October 30, 2020 | Posted by Bryan Kristopowitz
Halloween Image Credit: Compass International Pictures

The John Carpenter Movie Countdown: #8-#4

Before I get into week four of the five week John Carpenter Movie Countdown, I thought it would be cool to mention that Carpenter has a new album coming out next year, February 5th, 2021 to be exact. The album, Lost Themes III: Alive After Death once again has Carpenter along with his son Cody and his godson Daniel Davies essentially creating themes to movies that don’t exist. The album will be released by Sacred Bones Records, the outfit that also released Lost Themes, Lost Themes II, and Anthology: Movie Themes 1974-1998. A single from the Lost Themes III album was recently released, and to say that it’s goddamn awesome would be a serious understatement. When you hear it, you wish you could also see the movie that it could have been the theme to. The new single, “Weeping Ghost,” can be heard below:

Am I right?

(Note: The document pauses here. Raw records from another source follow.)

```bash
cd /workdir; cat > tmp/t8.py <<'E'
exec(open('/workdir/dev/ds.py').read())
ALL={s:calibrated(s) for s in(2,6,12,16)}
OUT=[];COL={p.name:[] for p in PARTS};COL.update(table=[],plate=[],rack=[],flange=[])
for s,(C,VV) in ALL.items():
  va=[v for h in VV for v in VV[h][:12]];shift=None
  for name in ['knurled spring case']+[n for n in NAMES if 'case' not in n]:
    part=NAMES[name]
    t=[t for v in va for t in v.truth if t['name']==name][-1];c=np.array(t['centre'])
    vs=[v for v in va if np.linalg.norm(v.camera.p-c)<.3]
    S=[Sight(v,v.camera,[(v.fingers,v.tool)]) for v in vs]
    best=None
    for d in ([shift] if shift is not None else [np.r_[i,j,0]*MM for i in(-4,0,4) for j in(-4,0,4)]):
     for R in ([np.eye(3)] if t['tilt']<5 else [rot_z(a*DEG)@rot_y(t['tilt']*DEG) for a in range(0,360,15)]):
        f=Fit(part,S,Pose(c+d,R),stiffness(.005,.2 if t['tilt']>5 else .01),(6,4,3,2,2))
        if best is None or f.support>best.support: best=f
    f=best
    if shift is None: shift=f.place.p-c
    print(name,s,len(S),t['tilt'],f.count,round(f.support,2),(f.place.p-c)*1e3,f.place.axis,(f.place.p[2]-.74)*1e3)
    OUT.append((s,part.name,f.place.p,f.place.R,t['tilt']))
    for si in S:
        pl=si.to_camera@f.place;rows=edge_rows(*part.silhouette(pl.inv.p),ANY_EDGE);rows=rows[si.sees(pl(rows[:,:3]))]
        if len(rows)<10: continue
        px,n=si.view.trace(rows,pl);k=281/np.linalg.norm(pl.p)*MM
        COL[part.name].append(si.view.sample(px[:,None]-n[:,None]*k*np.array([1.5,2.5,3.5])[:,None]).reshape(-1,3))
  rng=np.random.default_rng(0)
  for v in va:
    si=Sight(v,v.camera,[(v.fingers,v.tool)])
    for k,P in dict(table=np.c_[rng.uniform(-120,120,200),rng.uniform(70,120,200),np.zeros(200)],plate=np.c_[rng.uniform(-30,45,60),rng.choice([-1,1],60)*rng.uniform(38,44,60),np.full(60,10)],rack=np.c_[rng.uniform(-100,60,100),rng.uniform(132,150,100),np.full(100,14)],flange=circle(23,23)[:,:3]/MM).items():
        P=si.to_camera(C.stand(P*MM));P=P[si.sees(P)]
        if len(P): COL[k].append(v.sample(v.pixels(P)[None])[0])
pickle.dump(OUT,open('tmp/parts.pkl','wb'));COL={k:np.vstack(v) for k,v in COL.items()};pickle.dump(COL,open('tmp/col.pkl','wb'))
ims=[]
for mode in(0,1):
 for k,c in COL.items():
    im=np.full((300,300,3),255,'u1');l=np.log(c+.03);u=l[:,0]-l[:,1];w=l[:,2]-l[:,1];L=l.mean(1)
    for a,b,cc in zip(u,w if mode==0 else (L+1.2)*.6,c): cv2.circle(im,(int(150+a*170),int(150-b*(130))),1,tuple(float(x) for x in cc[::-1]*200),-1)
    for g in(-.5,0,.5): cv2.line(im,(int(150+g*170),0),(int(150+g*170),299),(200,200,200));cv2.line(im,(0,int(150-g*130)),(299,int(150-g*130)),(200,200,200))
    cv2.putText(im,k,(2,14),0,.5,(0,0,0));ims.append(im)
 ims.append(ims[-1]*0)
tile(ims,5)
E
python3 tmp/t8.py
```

Awesome as hell.

Lost Themes III will also apparently include two songs that Carpenter and company released over the summer, “Skeleton,” which you can hear here, and “Unclean Spirit,” which you can hear here. Both of these songs are awesome, too. Man, is Lost Themes III: Alive After Death shaping up to be a must own and must listen or what?

And so, without any further what have you, let’s continue the countdown. What appears in spots 8 through 4?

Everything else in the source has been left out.